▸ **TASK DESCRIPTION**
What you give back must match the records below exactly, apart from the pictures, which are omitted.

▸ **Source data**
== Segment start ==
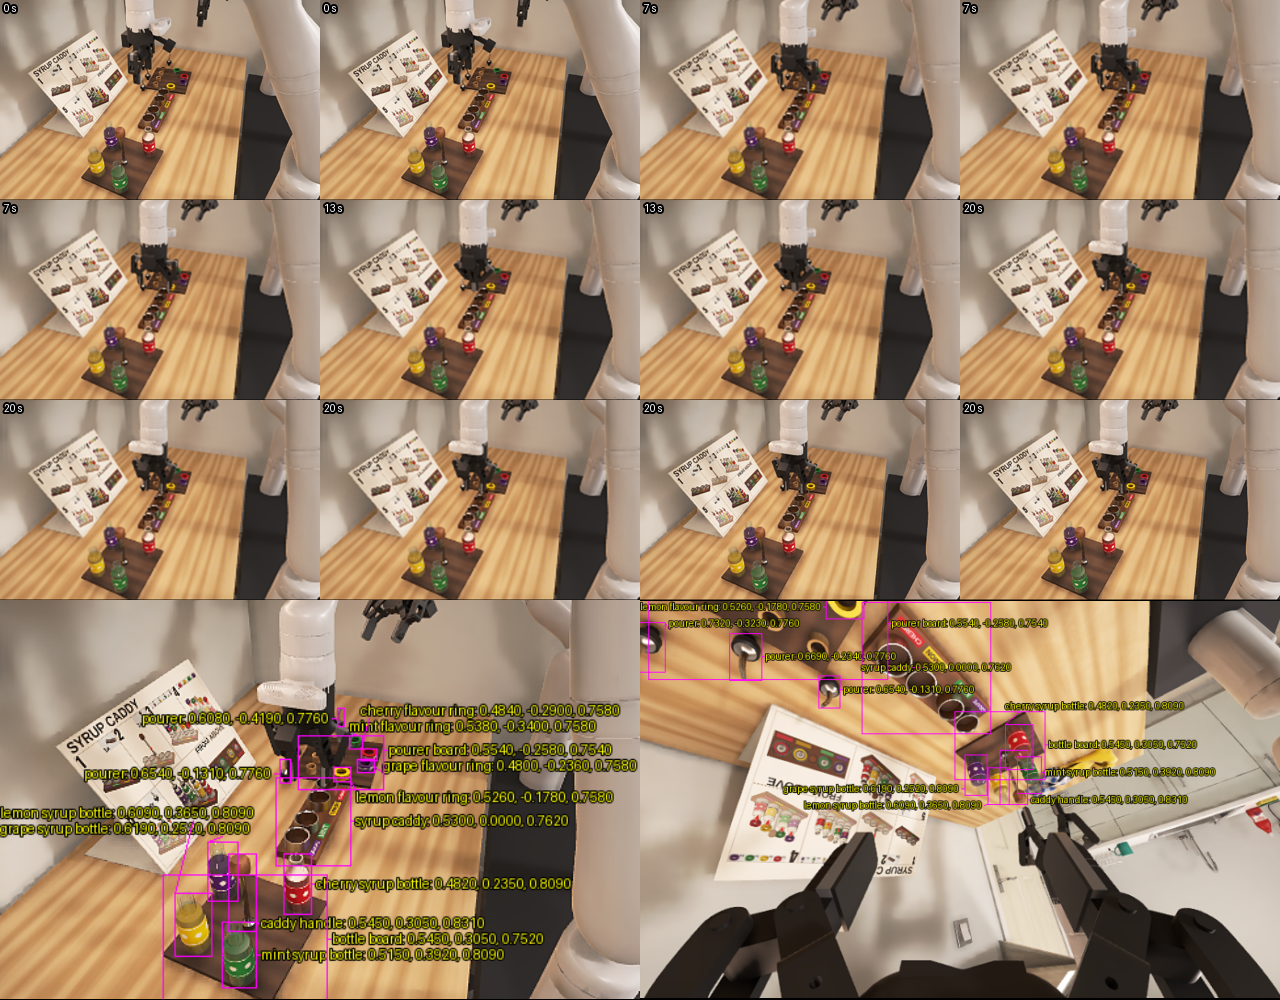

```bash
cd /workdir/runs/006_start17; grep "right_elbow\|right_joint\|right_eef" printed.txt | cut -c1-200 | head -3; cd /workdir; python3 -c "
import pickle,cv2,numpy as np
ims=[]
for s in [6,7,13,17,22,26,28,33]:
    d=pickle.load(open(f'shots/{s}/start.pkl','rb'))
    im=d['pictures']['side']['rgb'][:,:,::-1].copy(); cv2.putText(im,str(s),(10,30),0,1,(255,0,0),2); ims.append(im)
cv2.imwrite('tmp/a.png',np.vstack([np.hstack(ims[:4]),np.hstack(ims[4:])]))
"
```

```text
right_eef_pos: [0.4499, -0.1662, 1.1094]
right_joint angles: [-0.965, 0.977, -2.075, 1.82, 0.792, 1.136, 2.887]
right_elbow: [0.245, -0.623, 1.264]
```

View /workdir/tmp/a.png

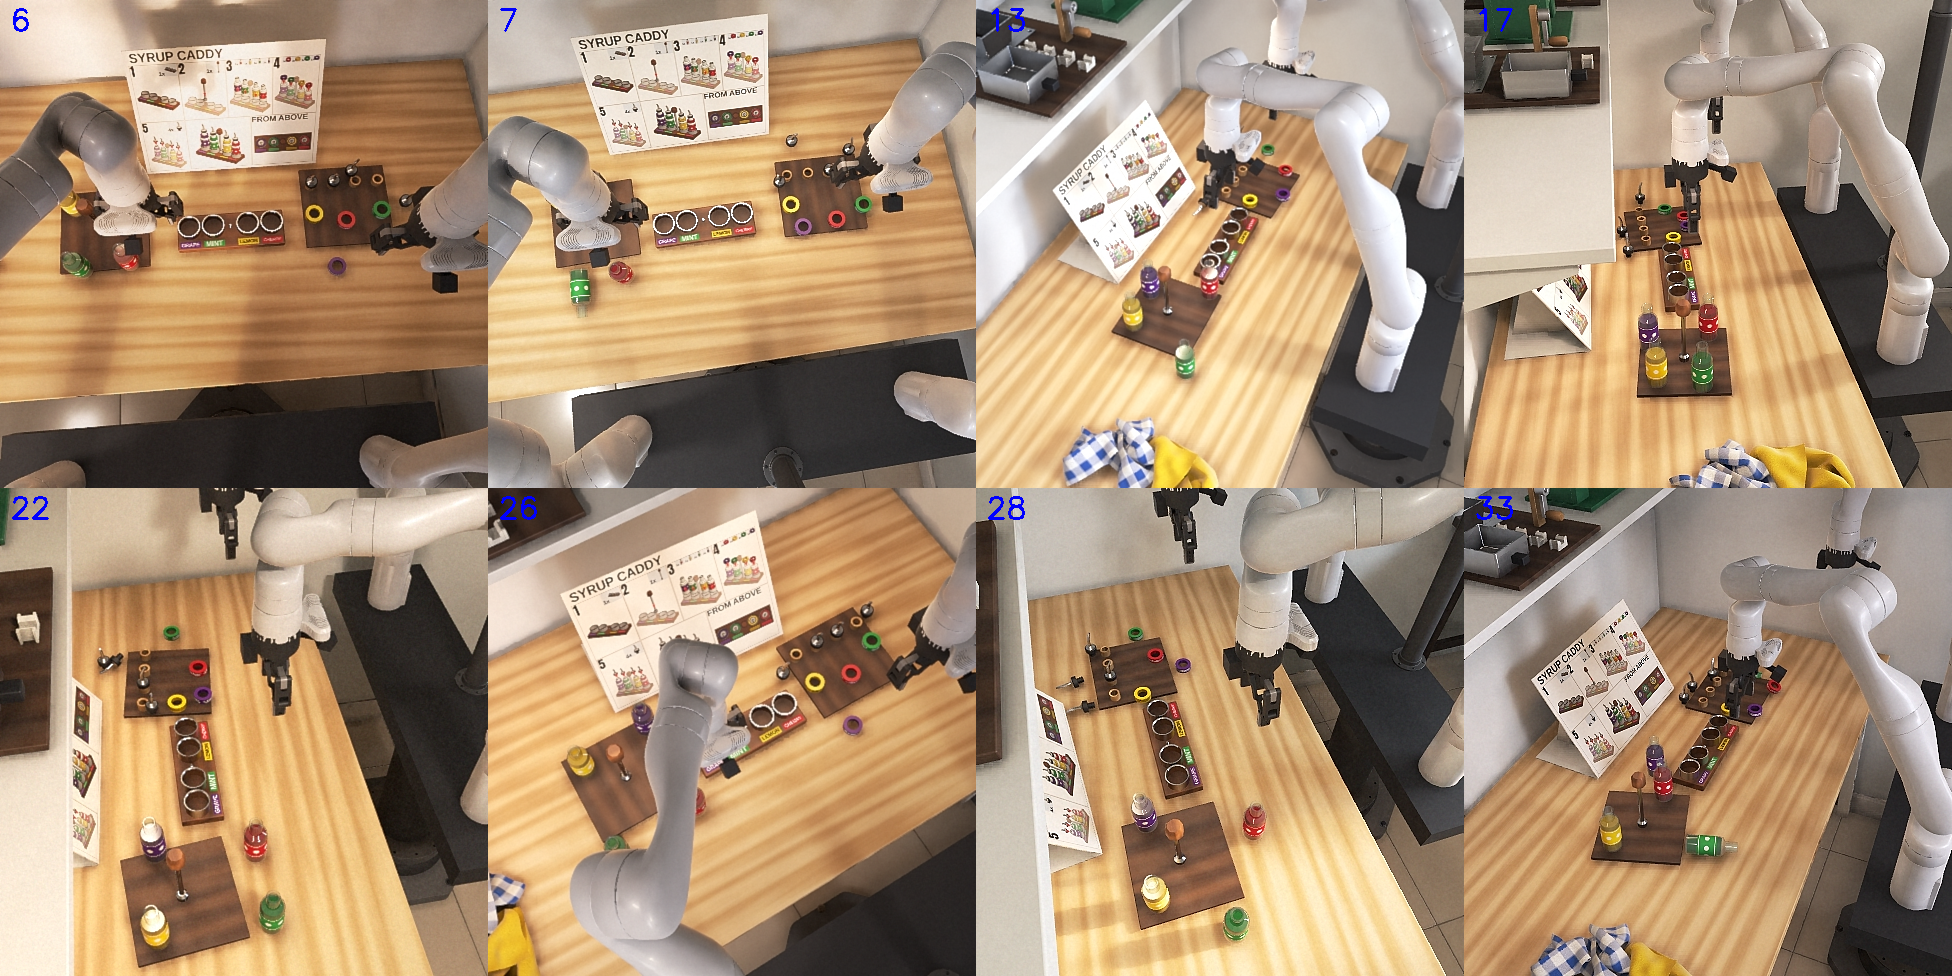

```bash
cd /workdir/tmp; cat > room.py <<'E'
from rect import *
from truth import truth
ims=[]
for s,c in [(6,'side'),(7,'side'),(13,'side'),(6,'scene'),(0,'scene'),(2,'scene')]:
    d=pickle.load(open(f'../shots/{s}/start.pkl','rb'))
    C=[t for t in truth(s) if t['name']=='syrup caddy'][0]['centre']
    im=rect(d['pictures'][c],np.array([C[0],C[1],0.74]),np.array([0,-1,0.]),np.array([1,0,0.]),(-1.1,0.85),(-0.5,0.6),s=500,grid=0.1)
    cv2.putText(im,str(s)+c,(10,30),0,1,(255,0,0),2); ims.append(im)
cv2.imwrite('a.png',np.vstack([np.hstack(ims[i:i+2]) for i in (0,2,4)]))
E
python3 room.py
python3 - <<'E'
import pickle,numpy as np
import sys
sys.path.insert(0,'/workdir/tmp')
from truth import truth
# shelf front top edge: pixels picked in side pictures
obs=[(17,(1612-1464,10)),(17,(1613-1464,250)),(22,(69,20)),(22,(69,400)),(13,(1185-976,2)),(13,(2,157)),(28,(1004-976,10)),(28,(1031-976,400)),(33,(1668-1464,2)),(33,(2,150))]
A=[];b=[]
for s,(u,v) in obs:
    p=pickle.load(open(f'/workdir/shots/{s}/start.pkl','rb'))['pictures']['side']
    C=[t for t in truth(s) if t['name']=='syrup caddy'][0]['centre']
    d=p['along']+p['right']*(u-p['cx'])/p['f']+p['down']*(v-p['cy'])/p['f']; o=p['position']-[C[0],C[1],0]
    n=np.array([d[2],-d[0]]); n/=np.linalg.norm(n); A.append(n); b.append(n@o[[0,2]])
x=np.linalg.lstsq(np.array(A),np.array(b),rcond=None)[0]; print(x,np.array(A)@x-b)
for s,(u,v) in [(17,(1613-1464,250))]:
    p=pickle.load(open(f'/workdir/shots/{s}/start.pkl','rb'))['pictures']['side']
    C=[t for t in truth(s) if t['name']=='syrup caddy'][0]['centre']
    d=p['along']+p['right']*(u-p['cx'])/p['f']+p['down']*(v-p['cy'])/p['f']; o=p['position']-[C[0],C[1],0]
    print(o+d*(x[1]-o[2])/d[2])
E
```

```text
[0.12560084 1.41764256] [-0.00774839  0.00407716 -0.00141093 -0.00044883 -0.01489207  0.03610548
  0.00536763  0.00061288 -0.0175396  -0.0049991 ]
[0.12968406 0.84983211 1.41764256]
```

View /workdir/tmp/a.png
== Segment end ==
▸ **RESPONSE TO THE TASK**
```bash
cd /workdir/runs/006_start17; grep "right_elbow\|right_joint\|right_eef" printed.txt | cut -c1-200 | head -3; cd /workdir; python3 -c "
import pickle,cv2,numpy as np
ims=[]
for s in [6,7,13,17,22,26,28,33]:
    d=pickle.load(open(f'shots/{s}/start.pkl','rb'))
    im=d['pictures']['side']['rgb'][:,:,::-1].copy(); cv2.putText(im,str(s),(10,30),0,1,(255,0,0),2); ims.append(im)
cv2.imwrite('tmp/a.png',np.vstack([np.hstack(ims[:4]),np.hstack(ims[4:])]))
"
```

```text
right_eef_pos: [0.4499, -0.1662, 1.1094]
right_joint angles: [-0.965, 0.977, -2.075, 1.82, 0.792, 1.136, 2.887]
right_elbow: [0.245, -0.623, 1.264]
```

View /workdir/tmp/a.png


```bash
cd /workdir/tmp; cat > room.py <<'E'
from rect import *
from truth import truth
ims=[]
for s,c in [(6,'side'),(7,'side'),(13,'side'),(6,'scene'),(0,'scene'),(2,'scene')]:
    d=pickle.load(open(f'../shots/{s}/start.pkl','rb'))
    C=[t for t in truth(s) if t['name']=='syrup caddy'][0]['centre']
    im=rect(d['pictures'][c],np.array([C[0],C[1],0.74]),np.array([0,-1,0.]),np.array([1,0,0.]),(-1.1,0.85),(-0.5,0.6),s=500,grid=0.1)
    cv2.putText(im,str(s)+c,(10,30),0,1,(255,0,0),2); ims.append(im)
cv2.imwrite('a.png',np.vstack([np.hstack(ims[i:i+2]) for i in (0,2,4)]))
E
python3 room.py
python3 - <<'E'
import pickle,numpy as np
import sys
sys.path.insert(0,'/workdir/tmp')
from truth import truth
# shelf front top edge: pixels picked in side pictures
obs=[(17,(1612-1464,10)),(17,(1613-1464,250)),(22,(69,20)),(22,(69,400)),(13,(1185-976,2)),(13,(2,157)),(28,(1004-976,10)),(28,(1031-976,400)),(33,(1668-1464,2)),(33,(2,150))]
A=[];b=[]
for s,(u,v) in obs:
    p=pickle.load(open(f'/workdir/shots/{s}/start.pkl','rb'))['pictures']['side']
    C=[t for t in truth(s) if t['name']=='syrup caddy'][0]['centre']
    d=p['along']+p['right']*(u-p['cx'])/p['f']+p['down']*(v-p['cy'])/p['f']; o=p['position']-[C[0],C[1],0]
    n=np.array([d[2],-d[0]]); n/=np.linalg.norm(n); A.append(n); b.append(n@o[[0,2]])
x=np.linalg.lstsq(np.array(A),np.array(b),rcond=None)[0]; print(x,np.array(A)@x-b)
for s,(u,v) in [(17,(1613-1464,250))]:
    p=pickle.load(open(f'/workdir/shots/{s}/start.pkl','rb'))['pictures']['side']
    C=[t for t in truth(s) if t['name']=='syrup caddy'][0]['centre']
    d=p['along']+p['right']*(u-p['cx'])/p['f']+p['down']*(v-p['cy'])/p['f']; o=p['position']-[C[0],C[1],0]
    print(o+d*(x[1]-o[2])/d[2])
E
```

```text
[0.12560084 1.41764256] [-0.00774839  0.00407716 -0.00141093 -0.00044883 -0.01489207  0.03610548
  0.00536763  0.00061288 -0.0175396  -0.0049991 ]
[0.12968406 0.84983211 1.41764256]
```

View /workdir/tmp/a.png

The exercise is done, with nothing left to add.